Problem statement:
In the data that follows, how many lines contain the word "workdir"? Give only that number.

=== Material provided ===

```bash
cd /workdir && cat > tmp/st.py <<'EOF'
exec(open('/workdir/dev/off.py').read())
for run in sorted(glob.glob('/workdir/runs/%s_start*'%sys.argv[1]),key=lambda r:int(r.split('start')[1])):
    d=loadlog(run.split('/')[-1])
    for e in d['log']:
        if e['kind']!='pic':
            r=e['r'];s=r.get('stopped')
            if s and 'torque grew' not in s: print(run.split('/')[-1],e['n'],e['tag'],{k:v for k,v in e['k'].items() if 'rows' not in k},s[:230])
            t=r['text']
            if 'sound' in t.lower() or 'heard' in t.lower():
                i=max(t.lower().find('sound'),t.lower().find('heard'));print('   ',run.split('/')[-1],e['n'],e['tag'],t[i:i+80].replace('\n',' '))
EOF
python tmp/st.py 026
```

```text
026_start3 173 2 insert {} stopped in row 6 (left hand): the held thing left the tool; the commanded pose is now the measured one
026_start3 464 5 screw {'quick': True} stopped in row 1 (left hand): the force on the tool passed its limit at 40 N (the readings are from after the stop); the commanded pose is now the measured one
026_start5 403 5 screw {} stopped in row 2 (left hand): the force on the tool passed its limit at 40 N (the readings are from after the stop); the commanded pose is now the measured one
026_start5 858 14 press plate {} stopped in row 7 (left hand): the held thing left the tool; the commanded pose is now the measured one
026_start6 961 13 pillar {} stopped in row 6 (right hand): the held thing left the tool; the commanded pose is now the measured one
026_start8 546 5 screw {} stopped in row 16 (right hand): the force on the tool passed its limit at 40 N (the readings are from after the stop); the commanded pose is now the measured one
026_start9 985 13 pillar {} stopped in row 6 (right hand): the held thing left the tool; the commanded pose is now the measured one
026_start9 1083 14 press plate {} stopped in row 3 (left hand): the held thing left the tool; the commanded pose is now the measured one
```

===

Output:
3